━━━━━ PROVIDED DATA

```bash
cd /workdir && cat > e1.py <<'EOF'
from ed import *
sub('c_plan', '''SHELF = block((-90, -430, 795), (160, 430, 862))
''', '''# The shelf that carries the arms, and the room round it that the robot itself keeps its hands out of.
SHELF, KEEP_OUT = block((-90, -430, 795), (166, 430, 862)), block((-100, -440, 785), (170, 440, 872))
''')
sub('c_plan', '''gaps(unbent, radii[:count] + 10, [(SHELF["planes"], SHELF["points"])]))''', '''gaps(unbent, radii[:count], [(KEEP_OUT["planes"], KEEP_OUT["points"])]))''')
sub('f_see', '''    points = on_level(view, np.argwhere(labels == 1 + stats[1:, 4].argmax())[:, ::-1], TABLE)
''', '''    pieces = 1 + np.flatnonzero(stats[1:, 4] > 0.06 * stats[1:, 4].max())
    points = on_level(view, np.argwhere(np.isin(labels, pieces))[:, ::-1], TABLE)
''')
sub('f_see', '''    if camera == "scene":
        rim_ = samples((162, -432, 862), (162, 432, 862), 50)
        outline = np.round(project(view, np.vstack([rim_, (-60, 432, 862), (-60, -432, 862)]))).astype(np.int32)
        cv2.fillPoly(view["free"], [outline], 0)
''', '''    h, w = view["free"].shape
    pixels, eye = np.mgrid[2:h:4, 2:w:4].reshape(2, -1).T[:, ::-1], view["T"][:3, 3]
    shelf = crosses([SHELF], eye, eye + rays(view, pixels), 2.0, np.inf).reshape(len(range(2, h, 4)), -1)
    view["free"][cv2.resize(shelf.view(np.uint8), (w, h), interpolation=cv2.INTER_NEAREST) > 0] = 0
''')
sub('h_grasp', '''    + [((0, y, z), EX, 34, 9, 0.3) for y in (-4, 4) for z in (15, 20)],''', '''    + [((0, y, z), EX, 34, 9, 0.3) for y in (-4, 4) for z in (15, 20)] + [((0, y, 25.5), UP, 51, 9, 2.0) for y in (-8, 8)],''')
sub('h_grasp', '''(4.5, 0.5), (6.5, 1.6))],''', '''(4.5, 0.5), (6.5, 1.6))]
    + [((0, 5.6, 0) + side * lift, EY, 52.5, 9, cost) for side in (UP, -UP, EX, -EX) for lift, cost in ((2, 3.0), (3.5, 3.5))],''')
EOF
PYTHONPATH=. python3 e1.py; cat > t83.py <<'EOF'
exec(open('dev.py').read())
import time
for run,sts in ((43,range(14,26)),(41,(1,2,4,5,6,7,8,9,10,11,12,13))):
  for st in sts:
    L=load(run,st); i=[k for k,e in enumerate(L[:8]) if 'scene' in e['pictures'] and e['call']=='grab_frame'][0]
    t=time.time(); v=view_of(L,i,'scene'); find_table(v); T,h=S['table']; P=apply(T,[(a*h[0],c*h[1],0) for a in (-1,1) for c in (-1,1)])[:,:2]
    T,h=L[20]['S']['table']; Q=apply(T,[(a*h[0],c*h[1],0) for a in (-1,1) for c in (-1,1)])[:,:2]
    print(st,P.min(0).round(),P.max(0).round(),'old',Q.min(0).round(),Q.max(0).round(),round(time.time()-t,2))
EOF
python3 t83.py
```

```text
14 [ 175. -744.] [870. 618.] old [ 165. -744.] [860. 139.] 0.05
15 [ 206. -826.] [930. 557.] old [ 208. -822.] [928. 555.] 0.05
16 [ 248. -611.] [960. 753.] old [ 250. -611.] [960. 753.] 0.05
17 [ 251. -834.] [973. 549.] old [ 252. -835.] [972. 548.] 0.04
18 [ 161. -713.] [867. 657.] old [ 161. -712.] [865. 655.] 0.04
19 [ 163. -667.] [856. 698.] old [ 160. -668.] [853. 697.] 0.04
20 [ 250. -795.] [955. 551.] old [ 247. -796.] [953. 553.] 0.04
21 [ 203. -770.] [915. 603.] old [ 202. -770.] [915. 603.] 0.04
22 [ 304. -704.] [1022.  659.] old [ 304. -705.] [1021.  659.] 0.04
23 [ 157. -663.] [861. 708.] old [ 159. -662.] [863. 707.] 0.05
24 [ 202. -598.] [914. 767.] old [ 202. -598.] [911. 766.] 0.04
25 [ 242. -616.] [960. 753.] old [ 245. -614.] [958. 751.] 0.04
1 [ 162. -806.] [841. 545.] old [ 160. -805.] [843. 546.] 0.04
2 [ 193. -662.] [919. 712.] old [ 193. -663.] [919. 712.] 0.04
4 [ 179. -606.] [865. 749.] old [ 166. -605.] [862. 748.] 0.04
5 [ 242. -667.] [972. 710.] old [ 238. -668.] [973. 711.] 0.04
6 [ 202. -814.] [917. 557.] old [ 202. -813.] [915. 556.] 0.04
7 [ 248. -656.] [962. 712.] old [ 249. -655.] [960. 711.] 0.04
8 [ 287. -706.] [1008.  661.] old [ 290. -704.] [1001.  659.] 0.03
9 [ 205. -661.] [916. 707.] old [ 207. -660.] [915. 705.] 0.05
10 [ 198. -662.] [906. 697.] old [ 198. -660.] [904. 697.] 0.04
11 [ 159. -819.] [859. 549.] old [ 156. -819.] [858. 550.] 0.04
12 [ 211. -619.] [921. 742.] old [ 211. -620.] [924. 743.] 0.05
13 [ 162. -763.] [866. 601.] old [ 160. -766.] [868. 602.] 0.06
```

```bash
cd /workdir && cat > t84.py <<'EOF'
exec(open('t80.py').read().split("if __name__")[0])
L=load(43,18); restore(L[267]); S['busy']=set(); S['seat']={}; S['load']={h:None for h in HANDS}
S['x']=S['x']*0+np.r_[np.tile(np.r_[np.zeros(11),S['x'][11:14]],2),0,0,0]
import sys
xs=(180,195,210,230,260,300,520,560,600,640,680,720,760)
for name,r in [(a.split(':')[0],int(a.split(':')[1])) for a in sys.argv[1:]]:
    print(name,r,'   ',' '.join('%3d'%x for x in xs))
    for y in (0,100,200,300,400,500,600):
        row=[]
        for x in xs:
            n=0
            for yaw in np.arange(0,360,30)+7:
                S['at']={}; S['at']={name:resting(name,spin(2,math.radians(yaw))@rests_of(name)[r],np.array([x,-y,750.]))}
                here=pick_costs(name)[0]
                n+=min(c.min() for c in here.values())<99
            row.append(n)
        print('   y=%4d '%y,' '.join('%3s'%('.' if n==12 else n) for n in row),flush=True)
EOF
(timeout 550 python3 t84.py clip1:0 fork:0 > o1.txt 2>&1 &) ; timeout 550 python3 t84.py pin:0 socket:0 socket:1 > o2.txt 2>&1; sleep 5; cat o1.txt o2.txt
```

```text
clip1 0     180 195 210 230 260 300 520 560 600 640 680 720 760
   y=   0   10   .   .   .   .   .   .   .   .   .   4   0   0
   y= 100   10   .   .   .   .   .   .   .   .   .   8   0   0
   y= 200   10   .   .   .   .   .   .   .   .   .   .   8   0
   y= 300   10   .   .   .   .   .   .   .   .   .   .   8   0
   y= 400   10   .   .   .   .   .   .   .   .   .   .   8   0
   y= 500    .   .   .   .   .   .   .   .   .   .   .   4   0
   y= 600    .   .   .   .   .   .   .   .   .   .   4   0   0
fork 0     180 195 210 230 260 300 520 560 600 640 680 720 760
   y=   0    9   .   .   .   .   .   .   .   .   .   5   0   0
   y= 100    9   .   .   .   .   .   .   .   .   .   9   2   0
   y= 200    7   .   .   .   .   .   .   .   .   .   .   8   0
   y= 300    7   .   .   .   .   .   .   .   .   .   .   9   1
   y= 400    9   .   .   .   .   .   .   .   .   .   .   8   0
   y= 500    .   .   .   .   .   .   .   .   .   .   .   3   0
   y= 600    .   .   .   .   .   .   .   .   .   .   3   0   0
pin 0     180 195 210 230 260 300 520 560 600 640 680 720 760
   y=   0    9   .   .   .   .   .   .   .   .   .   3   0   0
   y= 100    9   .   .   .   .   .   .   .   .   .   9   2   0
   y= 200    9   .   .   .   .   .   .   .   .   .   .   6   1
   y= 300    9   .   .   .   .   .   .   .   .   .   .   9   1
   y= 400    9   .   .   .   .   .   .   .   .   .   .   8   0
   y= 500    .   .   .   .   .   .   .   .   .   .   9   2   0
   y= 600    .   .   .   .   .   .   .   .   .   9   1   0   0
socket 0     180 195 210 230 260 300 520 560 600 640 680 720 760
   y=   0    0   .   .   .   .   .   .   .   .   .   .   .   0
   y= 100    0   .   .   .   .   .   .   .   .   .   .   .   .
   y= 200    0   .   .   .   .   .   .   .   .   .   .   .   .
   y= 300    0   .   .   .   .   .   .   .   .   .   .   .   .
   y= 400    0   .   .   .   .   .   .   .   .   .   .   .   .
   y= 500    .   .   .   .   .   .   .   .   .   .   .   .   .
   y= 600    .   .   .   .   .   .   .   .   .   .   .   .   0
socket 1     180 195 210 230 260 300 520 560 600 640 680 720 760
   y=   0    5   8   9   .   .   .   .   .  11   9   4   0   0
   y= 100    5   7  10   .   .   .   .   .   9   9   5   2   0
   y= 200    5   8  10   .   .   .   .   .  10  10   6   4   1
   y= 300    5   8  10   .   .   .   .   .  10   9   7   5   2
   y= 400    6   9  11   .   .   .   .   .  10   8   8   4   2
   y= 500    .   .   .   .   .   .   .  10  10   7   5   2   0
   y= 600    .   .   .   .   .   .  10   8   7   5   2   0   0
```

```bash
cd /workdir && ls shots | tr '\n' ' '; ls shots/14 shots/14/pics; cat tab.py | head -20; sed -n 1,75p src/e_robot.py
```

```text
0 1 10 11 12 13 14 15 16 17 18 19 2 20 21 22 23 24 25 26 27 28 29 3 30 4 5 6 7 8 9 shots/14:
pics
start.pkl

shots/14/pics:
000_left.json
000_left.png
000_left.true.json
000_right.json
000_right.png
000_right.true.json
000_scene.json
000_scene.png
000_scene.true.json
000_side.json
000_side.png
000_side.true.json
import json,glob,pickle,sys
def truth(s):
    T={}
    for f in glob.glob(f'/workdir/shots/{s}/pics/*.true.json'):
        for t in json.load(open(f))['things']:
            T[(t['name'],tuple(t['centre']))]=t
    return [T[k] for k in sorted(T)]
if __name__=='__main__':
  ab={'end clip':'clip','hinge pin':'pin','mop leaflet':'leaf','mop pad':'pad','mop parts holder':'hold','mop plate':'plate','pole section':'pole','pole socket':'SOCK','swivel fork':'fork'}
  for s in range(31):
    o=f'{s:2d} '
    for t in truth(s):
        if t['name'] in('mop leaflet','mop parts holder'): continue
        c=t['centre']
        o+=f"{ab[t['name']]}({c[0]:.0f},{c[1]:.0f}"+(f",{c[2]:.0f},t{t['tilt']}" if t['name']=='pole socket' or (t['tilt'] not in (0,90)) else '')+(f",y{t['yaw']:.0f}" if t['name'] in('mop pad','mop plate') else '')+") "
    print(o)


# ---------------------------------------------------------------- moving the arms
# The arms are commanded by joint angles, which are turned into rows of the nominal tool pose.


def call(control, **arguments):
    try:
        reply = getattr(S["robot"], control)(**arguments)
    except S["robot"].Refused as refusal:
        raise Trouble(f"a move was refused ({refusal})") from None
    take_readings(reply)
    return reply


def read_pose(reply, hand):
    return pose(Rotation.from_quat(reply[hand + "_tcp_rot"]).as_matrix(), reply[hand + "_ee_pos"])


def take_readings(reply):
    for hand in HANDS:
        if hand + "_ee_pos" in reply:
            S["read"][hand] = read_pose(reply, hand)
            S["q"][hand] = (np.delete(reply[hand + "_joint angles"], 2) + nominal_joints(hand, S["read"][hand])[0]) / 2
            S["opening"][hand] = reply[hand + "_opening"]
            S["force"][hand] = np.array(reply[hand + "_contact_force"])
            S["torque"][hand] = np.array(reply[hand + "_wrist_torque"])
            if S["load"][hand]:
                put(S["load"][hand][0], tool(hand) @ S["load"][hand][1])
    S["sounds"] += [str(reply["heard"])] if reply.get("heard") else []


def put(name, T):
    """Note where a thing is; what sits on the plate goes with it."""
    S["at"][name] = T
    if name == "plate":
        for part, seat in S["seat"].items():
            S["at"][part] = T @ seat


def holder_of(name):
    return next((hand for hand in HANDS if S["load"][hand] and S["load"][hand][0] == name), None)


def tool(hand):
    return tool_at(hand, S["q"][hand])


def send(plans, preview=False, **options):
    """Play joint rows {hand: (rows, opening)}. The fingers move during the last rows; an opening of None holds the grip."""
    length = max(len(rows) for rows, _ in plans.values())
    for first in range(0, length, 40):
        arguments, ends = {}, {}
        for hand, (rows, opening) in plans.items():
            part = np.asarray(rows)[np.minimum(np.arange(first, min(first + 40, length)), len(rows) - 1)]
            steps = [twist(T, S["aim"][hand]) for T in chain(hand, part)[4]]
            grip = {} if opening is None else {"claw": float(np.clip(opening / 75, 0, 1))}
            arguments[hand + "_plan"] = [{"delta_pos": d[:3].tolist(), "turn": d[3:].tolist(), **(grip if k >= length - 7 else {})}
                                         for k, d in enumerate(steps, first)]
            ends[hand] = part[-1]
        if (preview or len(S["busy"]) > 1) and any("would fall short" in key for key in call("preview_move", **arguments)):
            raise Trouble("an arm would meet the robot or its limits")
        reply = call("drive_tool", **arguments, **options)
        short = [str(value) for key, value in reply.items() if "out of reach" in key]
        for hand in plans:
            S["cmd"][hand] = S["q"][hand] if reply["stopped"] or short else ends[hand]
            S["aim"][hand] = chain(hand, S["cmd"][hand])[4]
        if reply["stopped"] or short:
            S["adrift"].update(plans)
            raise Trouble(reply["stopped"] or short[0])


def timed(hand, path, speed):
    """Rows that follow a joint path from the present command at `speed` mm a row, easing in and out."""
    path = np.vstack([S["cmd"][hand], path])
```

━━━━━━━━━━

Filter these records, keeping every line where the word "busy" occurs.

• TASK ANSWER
L=load(43,18); restore(L[267]); S['busy']=set(); S['seat']={}; S['load']={h:None for h in HANDS}
        if (preview or len(S["busy"]) > 1) and any("would fall short" in key for key in call("preview_move", **arguments)):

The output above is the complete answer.